“When I first met you, I felt a kind of contradiction in you. You’re seeking something, but at the same time, you are running away for all you’re worth.”
— Haruki Murakami, Kafka On The Shore
I only recently remembered that I’m a writer. You’d think it would be unforgettable; one of those inalienable truths. Yet here I am, 28-years in, unearthing it — sleuthing off years of dirt and doubt and desecration to reclaim the title as my own. Trying it on like a new boot; flexing my toes and relishing in the gentle groan of unfinished leather.
In a way it was both starting over and returning back to the start.
My dad says I was writing before I could even read. I’d line up my dolls, fan them out into a semi-circle, open up a picture book, and write. Real-time sagas and oral histories unfolded, transforming and mesmerizing audiences of plastic. The worlds I created were indefinite and lasting and malleable, and those qualities alone gave them excellence.
The trajectory was set, but it wasn’t set-in. Being a writer asks for imagination and practice and flow, yes, but a requisite is self-belief. While my childhood was filled with “You can do anything you put your mind tos”, children watch and imitate what they see, not what they hear. Anything’s expansiveness was shrunken by real life; by 9 to 5 realities and unfinished creative projects; by stereotypes of starving artists and the practicality of having “realistic” goals. I heard “anything,” but saw “anything within reason”; saw “anything…so long as it looks good on paper.”
So I pushed writing down and away; considered it a hobby, but not a calling.
And I became a rug instead.
Jute, to be specific. Natural, soft, durable. Pet-friendly. Relatively easy to clean. Biodegradable. Replaceable.
I rolled out for abusive ex-boyfriends, silently writing poems about the wounds it would take me years to heal. Searching for purpose and finding failure; crumpling up pages in attic-bound notebooks.
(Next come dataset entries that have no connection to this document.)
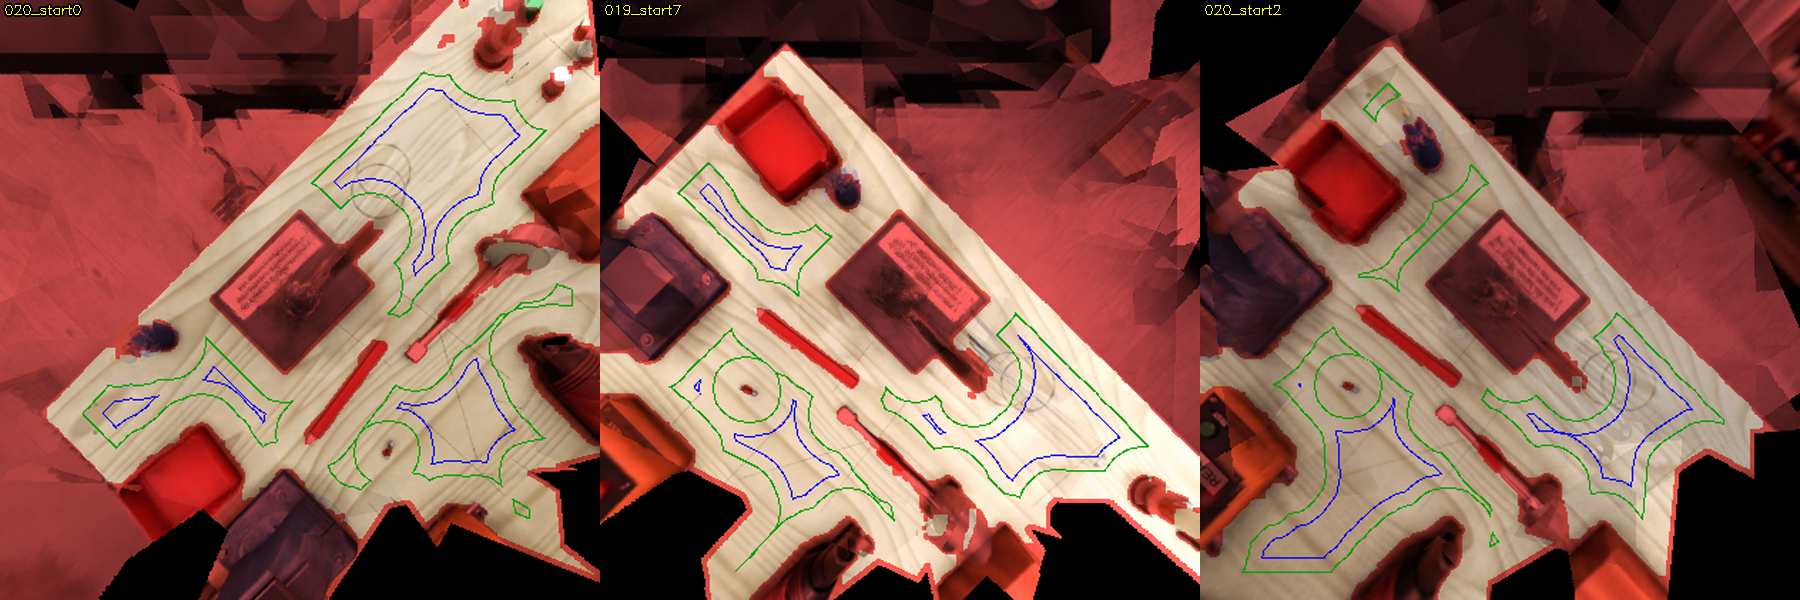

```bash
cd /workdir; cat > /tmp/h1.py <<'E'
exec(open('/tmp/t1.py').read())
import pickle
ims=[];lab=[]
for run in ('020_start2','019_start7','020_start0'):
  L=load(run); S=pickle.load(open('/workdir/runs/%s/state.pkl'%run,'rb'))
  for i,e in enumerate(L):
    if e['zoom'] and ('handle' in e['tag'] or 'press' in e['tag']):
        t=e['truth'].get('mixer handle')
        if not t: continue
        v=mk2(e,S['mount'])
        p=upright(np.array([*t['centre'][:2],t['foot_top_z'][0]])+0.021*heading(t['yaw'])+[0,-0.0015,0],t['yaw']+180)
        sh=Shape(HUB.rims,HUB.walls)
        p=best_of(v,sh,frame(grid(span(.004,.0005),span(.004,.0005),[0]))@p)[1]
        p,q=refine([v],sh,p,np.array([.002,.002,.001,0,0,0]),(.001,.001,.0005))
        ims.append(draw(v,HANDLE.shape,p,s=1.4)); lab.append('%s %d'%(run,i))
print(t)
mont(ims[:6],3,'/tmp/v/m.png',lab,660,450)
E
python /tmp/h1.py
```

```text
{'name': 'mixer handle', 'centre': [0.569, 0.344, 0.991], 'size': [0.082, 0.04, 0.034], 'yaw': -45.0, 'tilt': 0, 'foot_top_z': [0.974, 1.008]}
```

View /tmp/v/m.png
I worked in the college writing center, editing other people’s words so that I wouldn’t notice the saudade within my own. A professor asked me to submit a piece to a writer’s magazine. When I saw the submission rates — 5,000 entries and counting — I told her no; that it was just for fun. When she died suddenly a few years later, I re-read the piece the way you would a funeral elegy, and I cried because I hadn’t been able to believe in myself, not even for her sake.
There is a poem by William Butler Yeats that goes:
“Had I the heavens’ embroidered cloths
I would spread the cloths under your feet:
But I, being poor, have only my dreams;
I have spread my dreams under your feet.
Tread softly because you tread on my dreams.”
It wasn’t a pity party because the unfurling was my choice. “Don’t take off your shoes, that’s what I’m here for.” I might’ve said. “But tread softly, won’t you?”
Here’s the thing about jute rugs though — they shed.
Turns out that “because jute rugs are made with plant fibers, they become a bit brittle from being woven into knots and braids, leaving them very susceptible to shedding tiny little fibers.” Or maybe tiny little words. Here and there. Never to be fully shaken out or vacuumed up.
And now, years later, I am remembering. I am collecting the shedded pieces and tiny little fibers and weaving them together. I am creating anthologies out of a formerly-lost sense of self. I am writing with fervor; assembling words from gaping years and reconstructing them, amazed that they’ve remained and existed and endured.
I am writing.
I am rolling up the rug, hugging it, kissing it, thanking it for its lesson, and putting it away.
I am writing. And remembering.
I am a writer.
This piece was beautiful. I mean that. The choice of words, the way that they weave in and out of one another like the rug you described. You are a writer. Embrace the gift. I'm subscribing now. Looking forward to reading more. 🙂
Isabelle, the worlds you create through your words are REAL because you chose them, weaved them together, added descriptive flavorings, and told a story we enjoyed reading about and learning from. You, Isabelle, are a truly Excellent Writer and a Creative Spirit!